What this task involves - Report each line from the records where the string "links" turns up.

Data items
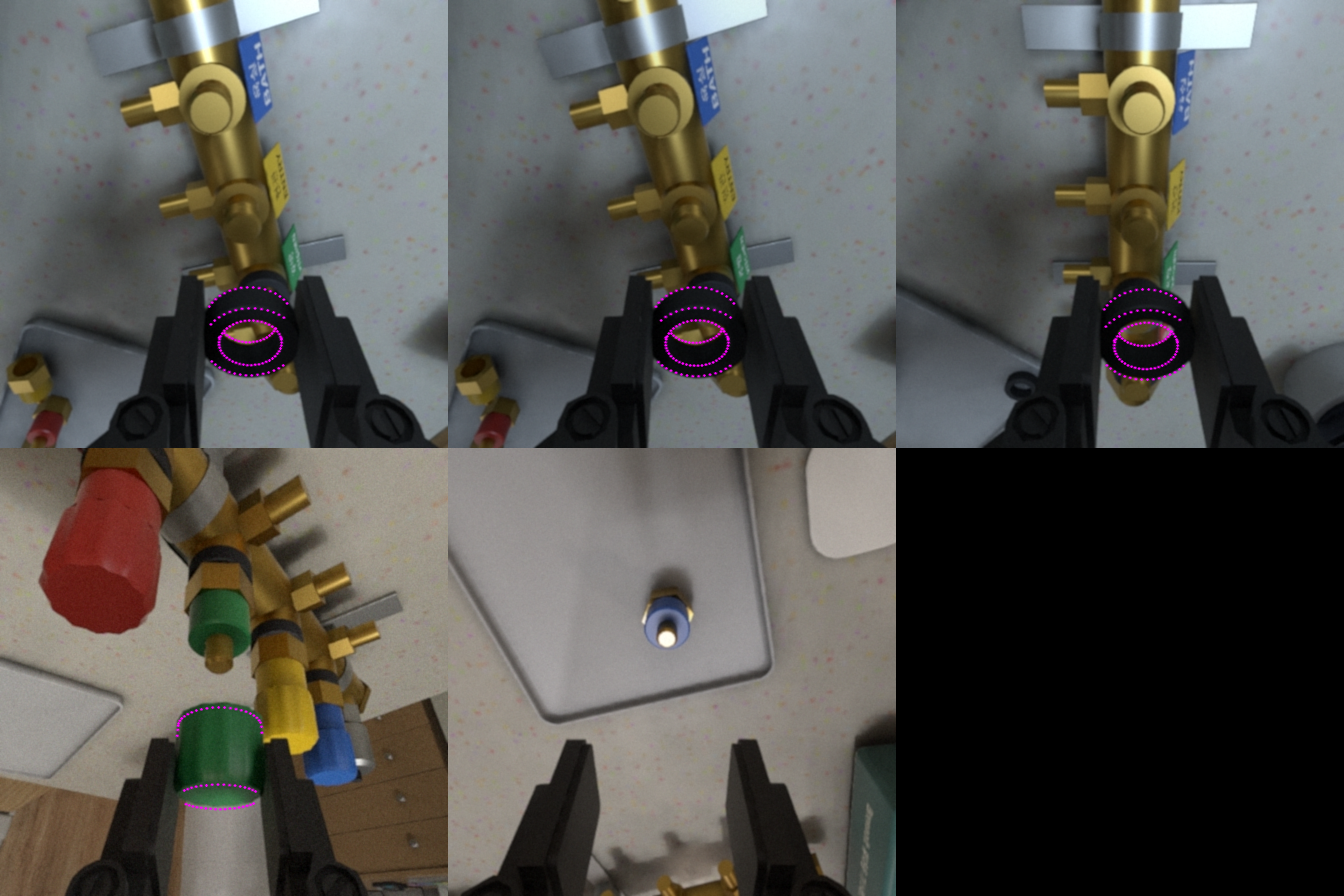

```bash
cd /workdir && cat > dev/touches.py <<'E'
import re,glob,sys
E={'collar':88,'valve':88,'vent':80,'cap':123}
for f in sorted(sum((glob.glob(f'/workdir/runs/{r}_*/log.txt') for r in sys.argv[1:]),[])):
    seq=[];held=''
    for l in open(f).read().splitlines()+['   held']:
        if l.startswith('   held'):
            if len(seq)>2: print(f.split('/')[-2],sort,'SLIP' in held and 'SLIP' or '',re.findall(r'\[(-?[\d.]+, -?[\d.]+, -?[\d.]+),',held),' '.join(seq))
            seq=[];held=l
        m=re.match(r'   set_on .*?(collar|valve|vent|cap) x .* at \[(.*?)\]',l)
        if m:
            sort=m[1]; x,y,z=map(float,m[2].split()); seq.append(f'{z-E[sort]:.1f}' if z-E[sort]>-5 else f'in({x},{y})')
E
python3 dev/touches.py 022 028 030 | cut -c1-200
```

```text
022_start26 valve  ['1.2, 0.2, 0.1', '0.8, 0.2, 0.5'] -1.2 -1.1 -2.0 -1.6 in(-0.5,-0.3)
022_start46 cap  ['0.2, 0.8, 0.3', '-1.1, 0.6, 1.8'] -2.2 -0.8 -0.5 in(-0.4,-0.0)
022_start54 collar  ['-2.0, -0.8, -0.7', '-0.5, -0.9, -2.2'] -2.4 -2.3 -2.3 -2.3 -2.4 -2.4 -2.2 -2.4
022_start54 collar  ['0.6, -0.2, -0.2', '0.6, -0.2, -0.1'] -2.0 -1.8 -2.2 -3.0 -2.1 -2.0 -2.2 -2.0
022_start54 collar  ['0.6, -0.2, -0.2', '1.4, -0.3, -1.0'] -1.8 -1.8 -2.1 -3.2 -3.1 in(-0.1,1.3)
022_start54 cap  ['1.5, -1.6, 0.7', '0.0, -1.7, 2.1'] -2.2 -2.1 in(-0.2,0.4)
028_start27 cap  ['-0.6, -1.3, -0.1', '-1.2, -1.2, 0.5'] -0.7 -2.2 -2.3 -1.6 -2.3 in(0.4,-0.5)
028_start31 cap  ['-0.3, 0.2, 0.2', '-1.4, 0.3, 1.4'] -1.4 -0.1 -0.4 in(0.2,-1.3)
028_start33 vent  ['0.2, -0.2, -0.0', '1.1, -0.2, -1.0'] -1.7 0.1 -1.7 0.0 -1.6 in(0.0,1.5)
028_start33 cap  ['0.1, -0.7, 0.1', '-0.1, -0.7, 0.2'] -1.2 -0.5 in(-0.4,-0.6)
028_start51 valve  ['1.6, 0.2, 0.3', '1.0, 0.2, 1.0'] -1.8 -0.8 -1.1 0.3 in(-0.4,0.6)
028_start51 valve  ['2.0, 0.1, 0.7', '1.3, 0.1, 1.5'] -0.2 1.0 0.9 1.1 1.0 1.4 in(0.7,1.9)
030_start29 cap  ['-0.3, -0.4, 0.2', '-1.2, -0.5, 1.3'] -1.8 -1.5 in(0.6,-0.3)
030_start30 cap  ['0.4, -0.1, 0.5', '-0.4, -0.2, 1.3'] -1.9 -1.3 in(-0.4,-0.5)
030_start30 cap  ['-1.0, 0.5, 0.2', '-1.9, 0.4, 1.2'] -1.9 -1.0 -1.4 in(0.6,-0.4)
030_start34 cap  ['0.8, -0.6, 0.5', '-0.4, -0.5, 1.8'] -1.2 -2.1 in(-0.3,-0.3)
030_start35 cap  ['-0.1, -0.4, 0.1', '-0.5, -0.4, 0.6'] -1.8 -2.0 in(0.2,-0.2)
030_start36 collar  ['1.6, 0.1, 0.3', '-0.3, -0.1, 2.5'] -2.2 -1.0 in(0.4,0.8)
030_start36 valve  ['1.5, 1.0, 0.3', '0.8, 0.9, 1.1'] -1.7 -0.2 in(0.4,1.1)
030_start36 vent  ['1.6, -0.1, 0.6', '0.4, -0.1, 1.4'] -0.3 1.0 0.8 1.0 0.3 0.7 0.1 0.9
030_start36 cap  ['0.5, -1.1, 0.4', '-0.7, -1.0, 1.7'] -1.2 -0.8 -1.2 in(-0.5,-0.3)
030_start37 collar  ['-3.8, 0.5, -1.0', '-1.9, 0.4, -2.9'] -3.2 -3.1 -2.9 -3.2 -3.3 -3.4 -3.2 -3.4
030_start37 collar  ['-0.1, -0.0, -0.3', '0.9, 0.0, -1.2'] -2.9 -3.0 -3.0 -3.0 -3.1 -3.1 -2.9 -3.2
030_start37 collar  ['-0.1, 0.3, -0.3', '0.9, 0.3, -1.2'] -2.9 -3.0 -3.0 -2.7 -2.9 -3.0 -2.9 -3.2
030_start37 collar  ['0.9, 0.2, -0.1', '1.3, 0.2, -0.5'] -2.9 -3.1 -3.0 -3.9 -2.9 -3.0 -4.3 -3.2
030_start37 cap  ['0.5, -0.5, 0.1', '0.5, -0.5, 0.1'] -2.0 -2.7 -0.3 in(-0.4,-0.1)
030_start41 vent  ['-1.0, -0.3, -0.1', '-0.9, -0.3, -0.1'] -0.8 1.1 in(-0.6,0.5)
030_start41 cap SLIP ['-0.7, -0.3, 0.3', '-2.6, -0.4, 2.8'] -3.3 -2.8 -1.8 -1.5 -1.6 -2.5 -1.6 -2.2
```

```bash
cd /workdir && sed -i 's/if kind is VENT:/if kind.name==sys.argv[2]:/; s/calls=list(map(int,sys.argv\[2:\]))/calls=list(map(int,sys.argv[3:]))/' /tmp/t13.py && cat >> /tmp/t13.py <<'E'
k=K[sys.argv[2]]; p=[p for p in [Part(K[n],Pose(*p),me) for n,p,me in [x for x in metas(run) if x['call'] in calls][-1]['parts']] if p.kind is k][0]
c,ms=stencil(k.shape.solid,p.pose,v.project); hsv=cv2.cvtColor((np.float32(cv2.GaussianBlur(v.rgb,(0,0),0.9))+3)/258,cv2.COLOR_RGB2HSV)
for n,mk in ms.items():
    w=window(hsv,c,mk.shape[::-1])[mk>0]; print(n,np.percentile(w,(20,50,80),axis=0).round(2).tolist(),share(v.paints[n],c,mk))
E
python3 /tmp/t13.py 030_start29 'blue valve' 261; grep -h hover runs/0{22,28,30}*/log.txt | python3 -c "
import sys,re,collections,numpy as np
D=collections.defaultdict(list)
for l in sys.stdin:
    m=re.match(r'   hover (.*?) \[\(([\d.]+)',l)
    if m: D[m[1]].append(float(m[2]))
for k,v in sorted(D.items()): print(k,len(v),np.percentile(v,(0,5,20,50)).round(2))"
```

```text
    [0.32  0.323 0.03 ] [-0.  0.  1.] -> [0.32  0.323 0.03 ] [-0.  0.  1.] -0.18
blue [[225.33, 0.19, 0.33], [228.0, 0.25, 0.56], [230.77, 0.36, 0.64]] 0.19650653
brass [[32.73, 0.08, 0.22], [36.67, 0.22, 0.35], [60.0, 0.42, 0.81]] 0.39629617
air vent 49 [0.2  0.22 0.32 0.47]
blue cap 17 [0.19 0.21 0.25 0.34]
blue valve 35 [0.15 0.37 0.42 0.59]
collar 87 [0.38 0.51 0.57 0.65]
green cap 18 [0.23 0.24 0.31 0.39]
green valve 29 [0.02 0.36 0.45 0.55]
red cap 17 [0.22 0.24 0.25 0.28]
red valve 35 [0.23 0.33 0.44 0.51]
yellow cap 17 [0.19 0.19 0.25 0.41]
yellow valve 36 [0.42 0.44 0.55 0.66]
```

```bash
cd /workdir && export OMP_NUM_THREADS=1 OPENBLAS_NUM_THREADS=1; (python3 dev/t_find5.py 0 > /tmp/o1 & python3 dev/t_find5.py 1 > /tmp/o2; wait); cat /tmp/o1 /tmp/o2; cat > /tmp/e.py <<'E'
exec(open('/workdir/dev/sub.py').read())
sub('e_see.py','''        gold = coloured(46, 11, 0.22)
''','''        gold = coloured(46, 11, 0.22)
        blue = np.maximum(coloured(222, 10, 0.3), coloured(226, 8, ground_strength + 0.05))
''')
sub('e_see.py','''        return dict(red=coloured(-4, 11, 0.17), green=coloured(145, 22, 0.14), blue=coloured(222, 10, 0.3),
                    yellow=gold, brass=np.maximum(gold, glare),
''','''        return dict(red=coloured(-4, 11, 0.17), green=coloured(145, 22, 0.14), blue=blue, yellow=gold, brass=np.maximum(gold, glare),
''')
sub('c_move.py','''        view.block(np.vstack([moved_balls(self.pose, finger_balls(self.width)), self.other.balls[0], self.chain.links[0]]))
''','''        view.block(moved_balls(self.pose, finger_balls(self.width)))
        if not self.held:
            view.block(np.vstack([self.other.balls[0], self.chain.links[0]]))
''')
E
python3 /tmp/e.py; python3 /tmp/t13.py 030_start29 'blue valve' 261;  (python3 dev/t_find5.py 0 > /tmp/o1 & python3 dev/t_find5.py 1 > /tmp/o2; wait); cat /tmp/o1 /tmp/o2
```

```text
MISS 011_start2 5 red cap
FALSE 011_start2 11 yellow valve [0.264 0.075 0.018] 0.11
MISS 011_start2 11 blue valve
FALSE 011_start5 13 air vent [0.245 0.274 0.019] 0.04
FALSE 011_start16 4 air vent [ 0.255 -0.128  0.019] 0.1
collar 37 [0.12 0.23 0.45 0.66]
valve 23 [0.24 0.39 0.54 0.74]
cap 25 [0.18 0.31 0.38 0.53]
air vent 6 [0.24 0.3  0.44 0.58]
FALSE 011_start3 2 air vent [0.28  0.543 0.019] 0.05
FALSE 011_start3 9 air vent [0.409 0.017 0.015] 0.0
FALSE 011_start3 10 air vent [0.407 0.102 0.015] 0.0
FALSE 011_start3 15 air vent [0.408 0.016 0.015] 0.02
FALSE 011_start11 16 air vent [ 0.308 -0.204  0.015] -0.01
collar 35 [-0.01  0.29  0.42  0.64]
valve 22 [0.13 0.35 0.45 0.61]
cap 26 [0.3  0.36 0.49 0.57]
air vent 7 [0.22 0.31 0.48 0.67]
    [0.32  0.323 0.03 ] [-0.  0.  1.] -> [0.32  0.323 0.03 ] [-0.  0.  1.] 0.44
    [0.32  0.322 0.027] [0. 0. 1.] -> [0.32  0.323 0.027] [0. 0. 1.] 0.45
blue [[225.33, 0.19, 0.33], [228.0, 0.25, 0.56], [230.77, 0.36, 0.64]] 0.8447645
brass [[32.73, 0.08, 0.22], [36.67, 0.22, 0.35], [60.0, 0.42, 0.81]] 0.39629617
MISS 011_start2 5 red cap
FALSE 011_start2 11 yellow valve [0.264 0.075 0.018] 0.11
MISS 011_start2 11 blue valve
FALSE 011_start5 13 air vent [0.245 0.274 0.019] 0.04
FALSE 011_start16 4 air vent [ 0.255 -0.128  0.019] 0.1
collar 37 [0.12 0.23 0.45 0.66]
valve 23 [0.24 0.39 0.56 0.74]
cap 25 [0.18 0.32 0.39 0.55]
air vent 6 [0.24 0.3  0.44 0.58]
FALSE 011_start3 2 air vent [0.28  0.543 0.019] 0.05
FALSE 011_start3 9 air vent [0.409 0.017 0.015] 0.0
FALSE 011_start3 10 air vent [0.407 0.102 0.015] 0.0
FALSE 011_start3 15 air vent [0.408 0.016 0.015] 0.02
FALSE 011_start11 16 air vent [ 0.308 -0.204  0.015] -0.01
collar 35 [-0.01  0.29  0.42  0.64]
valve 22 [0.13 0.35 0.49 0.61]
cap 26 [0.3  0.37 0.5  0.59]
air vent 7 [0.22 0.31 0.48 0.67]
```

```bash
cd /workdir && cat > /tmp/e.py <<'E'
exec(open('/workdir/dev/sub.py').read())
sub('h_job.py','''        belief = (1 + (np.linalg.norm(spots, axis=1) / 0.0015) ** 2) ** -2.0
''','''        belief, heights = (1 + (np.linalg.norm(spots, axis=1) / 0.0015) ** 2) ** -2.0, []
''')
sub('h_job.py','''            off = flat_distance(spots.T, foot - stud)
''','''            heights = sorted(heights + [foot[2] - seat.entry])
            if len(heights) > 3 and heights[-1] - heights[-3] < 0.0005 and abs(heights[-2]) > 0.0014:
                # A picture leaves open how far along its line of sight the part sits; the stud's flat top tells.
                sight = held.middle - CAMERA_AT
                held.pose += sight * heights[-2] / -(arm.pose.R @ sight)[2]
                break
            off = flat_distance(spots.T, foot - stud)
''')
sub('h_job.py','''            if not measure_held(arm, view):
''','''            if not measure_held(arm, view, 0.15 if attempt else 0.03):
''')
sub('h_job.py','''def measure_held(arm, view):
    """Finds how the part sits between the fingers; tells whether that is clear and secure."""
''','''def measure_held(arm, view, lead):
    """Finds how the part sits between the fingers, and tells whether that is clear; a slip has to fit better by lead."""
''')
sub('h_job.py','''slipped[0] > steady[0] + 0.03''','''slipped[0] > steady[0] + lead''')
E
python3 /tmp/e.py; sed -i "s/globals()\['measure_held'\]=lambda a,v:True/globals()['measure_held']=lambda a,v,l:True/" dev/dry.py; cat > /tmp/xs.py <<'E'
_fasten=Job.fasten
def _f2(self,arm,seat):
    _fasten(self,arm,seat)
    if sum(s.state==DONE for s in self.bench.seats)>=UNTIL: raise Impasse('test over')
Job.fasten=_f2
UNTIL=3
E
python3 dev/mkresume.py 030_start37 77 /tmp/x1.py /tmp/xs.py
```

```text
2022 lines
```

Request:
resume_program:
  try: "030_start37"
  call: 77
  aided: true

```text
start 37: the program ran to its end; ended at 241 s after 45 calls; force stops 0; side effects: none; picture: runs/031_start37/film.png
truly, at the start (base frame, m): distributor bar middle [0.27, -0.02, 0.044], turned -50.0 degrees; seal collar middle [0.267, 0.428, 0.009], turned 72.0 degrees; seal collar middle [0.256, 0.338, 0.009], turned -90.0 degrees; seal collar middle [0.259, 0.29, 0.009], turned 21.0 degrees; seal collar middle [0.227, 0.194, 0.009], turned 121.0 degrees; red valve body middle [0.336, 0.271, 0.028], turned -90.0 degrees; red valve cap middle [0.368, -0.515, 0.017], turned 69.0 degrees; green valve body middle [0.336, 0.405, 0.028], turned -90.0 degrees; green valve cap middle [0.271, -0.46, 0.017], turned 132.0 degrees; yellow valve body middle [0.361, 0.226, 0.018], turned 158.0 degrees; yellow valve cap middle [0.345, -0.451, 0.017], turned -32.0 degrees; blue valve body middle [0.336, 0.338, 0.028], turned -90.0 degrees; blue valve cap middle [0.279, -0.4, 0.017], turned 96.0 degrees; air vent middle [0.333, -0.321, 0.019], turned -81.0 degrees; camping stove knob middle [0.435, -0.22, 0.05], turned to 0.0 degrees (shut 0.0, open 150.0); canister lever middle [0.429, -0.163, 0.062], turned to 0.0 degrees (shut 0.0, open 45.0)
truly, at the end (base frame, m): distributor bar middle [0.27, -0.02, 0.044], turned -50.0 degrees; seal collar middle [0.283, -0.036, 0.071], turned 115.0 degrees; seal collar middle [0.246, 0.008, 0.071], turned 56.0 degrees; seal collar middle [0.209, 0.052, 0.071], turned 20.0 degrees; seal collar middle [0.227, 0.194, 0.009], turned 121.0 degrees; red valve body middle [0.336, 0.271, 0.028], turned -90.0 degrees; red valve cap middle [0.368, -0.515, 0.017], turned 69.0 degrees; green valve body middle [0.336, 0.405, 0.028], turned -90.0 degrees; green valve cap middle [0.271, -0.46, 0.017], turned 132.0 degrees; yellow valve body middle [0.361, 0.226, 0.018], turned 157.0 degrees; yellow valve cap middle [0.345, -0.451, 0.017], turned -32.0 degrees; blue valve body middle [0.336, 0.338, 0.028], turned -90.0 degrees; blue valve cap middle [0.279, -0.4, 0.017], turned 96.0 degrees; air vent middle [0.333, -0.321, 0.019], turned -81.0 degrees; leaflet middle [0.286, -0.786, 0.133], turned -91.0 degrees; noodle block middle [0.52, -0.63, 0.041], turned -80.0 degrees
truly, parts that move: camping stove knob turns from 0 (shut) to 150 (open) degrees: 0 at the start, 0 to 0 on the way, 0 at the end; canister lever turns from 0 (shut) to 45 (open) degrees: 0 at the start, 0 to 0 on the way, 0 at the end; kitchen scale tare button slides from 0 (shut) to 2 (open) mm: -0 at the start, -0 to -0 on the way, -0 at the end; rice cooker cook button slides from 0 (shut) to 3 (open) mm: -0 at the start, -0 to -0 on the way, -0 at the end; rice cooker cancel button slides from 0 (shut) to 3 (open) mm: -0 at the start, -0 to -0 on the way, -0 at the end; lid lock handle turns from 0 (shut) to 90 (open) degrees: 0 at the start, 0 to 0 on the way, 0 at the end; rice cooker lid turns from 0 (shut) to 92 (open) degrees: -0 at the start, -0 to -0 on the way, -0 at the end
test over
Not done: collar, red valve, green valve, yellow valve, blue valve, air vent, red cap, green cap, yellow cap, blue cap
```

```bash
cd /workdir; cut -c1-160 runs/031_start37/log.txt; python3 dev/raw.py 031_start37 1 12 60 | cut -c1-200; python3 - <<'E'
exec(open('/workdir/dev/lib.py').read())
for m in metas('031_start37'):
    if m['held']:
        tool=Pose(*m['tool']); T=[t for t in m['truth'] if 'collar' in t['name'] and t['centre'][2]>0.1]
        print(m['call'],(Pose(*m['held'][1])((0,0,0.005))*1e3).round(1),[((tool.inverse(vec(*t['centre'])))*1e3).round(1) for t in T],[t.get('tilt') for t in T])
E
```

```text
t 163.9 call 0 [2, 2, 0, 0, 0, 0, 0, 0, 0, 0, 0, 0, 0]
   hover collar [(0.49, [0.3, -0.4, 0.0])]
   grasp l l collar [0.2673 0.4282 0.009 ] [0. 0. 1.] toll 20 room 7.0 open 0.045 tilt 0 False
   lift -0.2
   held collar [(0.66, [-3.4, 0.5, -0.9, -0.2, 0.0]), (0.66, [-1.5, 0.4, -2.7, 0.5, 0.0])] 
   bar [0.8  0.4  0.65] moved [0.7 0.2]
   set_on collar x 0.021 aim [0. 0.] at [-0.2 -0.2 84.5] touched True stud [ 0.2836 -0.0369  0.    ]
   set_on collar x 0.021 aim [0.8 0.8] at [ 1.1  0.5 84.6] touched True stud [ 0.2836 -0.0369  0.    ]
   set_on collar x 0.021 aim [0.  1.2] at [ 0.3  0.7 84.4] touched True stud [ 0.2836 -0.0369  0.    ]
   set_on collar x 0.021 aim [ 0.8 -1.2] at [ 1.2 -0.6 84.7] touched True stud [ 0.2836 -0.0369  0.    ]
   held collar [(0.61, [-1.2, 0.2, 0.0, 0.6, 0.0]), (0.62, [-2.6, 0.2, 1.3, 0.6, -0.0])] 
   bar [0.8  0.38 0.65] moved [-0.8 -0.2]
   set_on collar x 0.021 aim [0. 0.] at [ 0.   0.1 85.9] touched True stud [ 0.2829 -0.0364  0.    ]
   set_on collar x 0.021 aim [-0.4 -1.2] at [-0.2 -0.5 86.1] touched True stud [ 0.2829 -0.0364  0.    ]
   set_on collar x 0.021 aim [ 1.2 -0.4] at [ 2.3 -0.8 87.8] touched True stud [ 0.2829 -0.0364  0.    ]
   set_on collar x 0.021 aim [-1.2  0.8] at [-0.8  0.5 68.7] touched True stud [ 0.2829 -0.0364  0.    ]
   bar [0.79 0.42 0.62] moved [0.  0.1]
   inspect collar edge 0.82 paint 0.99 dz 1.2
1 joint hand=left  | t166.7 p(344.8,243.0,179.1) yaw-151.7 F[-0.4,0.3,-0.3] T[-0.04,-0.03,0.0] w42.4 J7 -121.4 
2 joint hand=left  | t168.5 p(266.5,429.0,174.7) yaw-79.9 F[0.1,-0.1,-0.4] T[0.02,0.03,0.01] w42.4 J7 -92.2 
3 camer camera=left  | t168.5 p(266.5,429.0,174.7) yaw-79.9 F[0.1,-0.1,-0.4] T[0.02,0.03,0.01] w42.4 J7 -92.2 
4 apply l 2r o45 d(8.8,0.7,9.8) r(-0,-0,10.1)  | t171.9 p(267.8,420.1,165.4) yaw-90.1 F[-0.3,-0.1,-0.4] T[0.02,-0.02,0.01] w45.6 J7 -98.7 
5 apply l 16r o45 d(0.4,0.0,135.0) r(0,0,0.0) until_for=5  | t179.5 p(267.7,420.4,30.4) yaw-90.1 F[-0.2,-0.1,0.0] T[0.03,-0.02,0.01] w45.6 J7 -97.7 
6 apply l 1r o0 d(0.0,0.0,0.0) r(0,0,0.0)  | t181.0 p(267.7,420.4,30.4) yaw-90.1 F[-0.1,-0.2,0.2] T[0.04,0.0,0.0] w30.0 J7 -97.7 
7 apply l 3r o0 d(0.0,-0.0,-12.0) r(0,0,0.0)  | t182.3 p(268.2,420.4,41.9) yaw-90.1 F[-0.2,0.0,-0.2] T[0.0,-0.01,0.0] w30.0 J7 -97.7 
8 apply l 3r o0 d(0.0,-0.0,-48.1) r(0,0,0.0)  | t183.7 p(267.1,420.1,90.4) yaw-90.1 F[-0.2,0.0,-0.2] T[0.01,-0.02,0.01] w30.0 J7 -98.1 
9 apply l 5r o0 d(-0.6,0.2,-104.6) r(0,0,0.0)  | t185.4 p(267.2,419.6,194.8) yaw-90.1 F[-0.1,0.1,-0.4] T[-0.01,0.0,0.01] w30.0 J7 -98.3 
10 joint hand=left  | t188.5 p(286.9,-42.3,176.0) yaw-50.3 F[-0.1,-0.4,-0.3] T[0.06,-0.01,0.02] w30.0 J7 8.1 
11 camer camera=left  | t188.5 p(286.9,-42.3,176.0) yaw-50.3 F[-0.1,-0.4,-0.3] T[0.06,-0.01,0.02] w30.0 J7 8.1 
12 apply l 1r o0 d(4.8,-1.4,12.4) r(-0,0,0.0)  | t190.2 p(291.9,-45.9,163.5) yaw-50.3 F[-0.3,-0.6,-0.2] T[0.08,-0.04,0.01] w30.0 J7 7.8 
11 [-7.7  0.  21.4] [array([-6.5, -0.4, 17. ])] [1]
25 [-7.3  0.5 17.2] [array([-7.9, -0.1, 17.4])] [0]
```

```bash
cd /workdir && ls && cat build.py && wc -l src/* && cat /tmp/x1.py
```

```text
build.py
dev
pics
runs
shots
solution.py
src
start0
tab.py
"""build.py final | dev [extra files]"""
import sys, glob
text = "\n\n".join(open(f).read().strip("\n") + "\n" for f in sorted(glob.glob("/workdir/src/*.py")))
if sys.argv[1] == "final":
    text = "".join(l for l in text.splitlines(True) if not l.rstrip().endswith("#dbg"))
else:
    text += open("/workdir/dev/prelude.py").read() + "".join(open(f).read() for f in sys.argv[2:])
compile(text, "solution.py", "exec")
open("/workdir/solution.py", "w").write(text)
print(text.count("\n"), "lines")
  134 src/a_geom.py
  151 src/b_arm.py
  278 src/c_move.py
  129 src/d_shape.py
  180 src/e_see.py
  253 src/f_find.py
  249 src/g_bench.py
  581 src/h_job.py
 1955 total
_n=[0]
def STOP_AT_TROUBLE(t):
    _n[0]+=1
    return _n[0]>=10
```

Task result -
sub('c_move.py','''        view.block(np.vstack([moved_balls(self.pose, finger_balls(self.width)), self.other.balls[0], self.chain.links[0]]))
            view.block(np.vstack([self.other.balls[0], self.chain.links[0]]))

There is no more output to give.